Externalising Alfresco Configuration – One Step further
Rich Hart, Consultant, Tuesday 12th July 2011
It is good practice to externalise configuration, to allow for changes to be more flexible, and remove the requirement of code changes, compile and redeploy.
For example it’s not good practice to have a hard coded batch size which determines the size of batches of transfers between two Alfresco instances. Also, how often does it happen where a customer states they’d like everything to be batched in groups of x, to then, later down the line say they would now like it to be y.

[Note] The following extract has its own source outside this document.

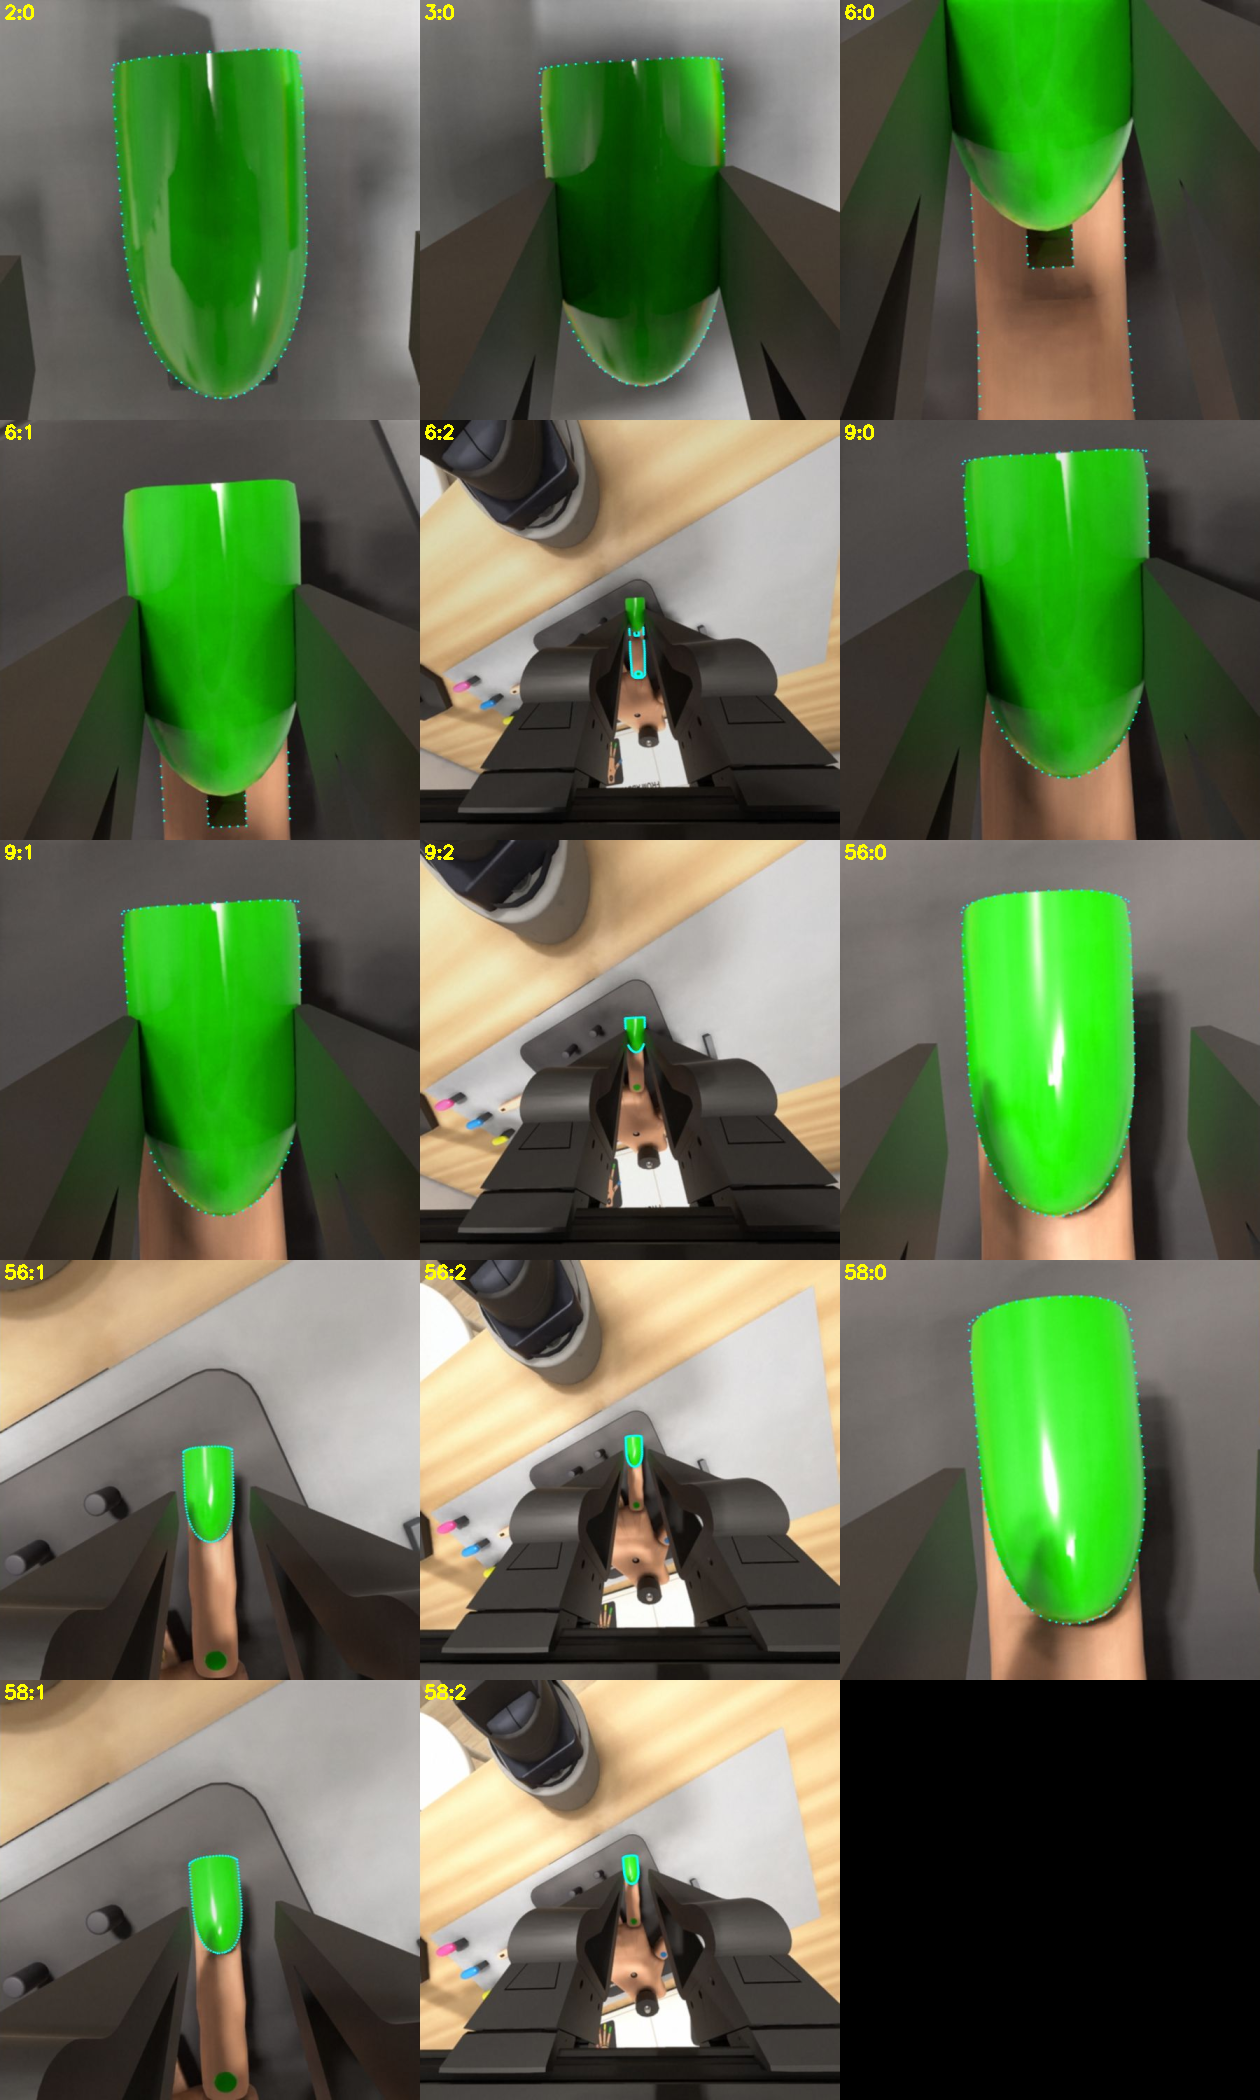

Taking this one step further, the first stage is to externalise via spring context and bean properties. The next stage is to access these properties via JMX using Managed Beans, which Alfresco has good support for. The benefit being; if a large production system needs to minimise down time, you can make configuration changes on the fly without the requirement of a server restart. The only gotcha to this, is to ensure that you persist the changes (if permanent) in the relevant context/property files, as when a server restart eventually comes round, you will lose your JMX configuration settings.Here is how to do it:
Some standard spring bean for concrete pojo class Batch with a property “batchSize”:
<bean id ="someBeanForBatch" class="com.some.bean.impl.Batch">
<property name="batchSize" value="100"/>
</bean>
Create a Managed Bean class that exposes this property value by injecting its bean reference:
package com.some.management.impl;
import org.alfresco.enterprise.repo.management.MBeanSupport;
import org.springframework.jmx.export.annotation.ManagedAttribute;
import org.springframework.jmx.export.annotation.ManagedResource;
import com.some.bean.impl.Batch;
@ManagedResource
public class BatchConfigMBean extends MBeanSupport {
private Batch batch;
@ManagedAttribute(description = "Set the default batch size")
public void setBatchSize(String newBatchSize) {
if (newBatchSize != null) {
batch.setBatchSize(newBatchSize);
}
}
@ManagedAttribute(description = "Get the default batch size")
public String getBatchSize() {
return batch.getBatchSize();
}
public void setBatch(Batch batch) {
this.batch = batch;
}
public Batch getBatch() {
return batch;
}
}
Now create the bean for the MBean config class:
<bean id="batchMBean" class="com.some.management.implBatchConfigMBean">
<property name="batch" ref="someBeanForBatch" />
</bean>
Now reference the MBean in the JMX Exporter, so that it will appear in the JMX Console window under the following MBean path Alfresco -> ProjectBatch -> Batch Size Config.
<bean id="bmiJmxExporter" class="org.springframework.jmx.export.MBeanExporter">
<property name="assembler" ref="assembler"/>
<property name="beans">
<map>
<entry key="Alfresco:Name=ProjectBatch,Type=Batch Size Config" value-ref="batchMBean"/>
</map>
</property>
</bean>
<bean id="jmxAttributeSource" class="org.springframework.jmx.export.annotation.AnnotationJmxAttributeSource"/>
<bean id="assembler" class="org.springframework.jmx.export.assembler.MetadataMBeanInfoAssembler">
<property name="attributeSource" ref="jmxAttributeSource"/>
</bean>
Thats it. You are now ready to rebuild, and using a tool such as JConsole you can connect to JMX port and view and set the batchSize property.








Comments
Comment 1
Jamen said:
This is very handy. But I would actually say that what would be very useful is if you could bootstrap the spring configuration properties the first time into a database (or some other registry that could even be on the file system). The JMX console allows you to directly modify the value there. Some installations shouldn't have these system admin type configuration properties being part of a build in source control to be built and distributed.